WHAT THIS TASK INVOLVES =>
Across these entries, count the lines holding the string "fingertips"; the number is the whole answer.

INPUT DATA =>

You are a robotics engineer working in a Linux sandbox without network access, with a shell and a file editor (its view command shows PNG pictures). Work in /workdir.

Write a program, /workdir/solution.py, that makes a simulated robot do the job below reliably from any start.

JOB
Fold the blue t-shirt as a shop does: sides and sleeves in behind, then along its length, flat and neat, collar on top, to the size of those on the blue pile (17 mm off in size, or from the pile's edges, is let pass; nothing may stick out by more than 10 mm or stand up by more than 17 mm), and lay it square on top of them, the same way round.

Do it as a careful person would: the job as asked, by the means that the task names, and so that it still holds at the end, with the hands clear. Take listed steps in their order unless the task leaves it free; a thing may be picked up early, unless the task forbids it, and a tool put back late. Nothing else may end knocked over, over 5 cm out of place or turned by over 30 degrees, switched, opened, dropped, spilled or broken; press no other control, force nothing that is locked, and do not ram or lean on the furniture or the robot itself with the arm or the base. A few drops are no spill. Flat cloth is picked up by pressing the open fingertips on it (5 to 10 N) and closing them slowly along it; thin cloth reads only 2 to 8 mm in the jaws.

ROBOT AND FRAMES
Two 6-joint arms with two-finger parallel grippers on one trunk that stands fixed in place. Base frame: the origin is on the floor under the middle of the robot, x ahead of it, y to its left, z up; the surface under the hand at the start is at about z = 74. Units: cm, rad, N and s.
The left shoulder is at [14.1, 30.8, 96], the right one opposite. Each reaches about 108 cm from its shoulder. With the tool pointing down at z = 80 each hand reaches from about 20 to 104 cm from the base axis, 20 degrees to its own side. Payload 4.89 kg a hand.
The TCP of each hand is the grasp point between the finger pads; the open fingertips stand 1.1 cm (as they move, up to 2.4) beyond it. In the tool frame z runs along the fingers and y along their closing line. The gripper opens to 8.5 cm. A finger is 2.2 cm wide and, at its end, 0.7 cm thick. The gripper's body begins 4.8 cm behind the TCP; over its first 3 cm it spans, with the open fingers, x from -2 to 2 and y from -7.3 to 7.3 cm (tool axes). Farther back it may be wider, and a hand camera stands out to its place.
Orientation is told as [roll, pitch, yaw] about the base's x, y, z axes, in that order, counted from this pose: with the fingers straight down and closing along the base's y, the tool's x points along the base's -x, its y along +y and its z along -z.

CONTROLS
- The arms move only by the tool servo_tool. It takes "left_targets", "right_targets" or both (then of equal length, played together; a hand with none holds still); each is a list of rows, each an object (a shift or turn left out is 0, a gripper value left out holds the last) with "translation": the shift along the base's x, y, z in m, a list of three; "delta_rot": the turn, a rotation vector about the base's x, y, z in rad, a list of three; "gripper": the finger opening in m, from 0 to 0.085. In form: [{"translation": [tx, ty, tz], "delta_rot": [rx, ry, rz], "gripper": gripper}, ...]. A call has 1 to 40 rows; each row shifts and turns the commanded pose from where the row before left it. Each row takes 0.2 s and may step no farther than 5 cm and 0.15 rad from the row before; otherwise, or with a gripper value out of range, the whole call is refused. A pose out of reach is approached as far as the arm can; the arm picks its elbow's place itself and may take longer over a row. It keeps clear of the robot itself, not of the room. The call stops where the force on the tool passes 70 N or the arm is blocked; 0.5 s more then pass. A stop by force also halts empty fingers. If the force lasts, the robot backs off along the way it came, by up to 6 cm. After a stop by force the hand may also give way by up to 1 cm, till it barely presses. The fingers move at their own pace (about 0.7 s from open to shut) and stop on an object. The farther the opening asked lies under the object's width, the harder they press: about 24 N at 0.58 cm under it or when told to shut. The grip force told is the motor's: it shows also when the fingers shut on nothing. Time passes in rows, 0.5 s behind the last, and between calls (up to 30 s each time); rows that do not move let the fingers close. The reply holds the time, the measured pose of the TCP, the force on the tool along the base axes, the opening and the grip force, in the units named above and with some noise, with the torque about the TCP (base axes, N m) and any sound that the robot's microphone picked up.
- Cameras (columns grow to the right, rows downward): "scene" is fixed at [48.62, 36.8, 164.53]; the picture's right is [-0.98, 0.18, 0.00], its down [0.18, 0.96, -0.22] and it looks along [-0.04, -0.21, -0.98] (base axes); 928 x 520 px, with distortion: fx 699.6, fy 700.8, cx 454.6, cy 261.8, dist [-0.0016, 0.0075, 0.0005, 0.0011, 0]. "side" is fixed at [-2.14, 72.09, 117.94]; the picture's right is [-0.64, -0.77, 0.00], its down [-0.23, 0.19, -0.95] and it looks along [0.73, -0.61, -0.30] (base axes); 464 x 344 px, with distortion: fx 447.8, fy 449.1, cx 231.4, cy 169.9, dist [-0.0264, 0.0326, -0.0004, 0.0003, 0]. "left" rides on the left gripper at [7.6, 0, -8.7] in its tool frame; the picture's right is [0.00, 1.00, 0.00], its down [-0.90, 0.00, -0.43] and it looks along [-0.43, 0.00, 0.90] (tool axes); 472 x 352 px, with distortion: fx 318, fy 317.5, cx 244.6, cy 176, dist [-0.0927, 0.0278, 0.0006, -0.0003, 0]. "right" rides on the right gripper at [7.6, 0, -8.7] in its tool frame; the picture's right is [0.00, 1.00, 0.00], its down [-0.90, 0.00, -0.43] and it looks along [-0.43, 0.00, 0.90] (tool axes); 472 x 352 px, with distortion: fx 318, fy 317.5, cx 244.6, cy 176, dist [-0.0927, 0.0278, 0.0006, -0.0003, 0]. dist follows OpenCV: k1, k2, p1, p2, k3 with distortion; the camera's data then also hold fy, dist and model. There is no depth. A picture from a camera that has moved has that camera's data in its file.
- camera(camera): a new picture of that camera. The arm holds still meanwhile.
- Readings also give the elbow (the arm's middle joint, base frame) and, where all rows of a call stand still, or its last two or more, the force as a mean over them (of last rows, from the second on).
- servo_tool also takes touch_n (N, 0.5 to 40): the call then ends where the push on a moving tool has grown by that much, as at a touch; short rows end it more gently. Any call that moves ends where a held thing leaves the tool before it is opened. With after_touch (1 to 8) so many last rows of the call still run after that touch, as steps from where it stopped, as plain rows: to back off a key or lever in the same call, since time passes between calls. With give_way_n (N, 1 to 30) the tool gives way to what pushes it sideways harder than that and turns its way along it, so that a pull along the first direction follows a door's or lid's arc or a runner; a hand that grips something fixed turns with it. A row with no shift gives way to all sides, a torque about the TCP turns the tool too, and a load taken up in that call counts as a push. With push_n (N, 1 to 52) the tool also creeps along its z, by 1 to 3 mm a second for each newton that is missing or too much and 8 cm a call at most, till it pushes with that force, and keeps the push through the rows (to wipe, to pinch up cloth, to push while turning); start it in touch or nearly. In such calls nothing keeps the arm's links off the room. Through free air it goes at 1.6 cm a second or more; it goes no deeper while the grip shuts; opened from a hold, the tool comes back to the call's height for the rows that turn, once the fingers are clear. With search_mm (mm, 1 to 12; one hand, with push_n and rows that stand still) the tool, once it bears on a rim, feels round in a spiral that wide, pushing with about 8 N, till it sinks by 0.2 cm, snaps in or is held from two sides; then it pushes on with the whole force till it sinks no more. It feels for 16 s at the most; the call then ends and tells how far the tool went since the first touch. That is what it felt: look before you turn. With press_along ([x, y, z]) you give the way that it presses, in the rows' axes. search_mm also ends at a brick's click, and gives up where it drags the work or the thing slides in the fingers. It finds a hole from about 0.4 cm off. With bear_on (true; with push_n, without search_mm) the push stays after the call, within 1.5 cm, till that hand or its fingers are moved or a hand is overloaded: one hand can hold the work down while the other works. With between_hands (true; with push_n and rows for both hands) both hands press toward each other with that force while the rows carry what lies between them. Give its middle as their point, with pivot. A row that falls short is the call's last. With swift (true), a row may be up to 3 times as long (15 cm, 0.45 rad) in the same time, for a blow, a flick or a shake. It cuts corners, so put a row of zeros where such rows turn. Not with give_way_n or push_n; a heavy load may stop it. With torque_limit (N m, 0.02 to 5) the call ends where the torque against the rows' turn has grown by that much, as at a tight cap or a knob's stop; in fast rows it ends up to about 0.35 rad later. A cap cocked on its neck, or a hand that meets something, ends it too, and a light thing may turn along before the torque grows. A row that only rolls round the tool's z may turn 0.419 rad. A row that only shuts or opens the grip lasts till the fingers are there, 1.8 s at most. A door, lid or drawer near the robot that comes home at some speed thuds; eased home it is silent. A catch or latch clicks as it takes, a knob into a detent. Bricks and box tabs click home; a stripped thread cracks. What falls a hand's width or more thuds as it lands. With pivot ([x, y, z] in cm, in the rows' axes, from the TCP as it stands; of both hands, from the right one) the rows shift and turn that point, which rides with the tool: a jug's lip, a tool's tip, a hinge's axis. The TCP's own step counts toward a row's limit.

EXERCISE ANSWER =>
2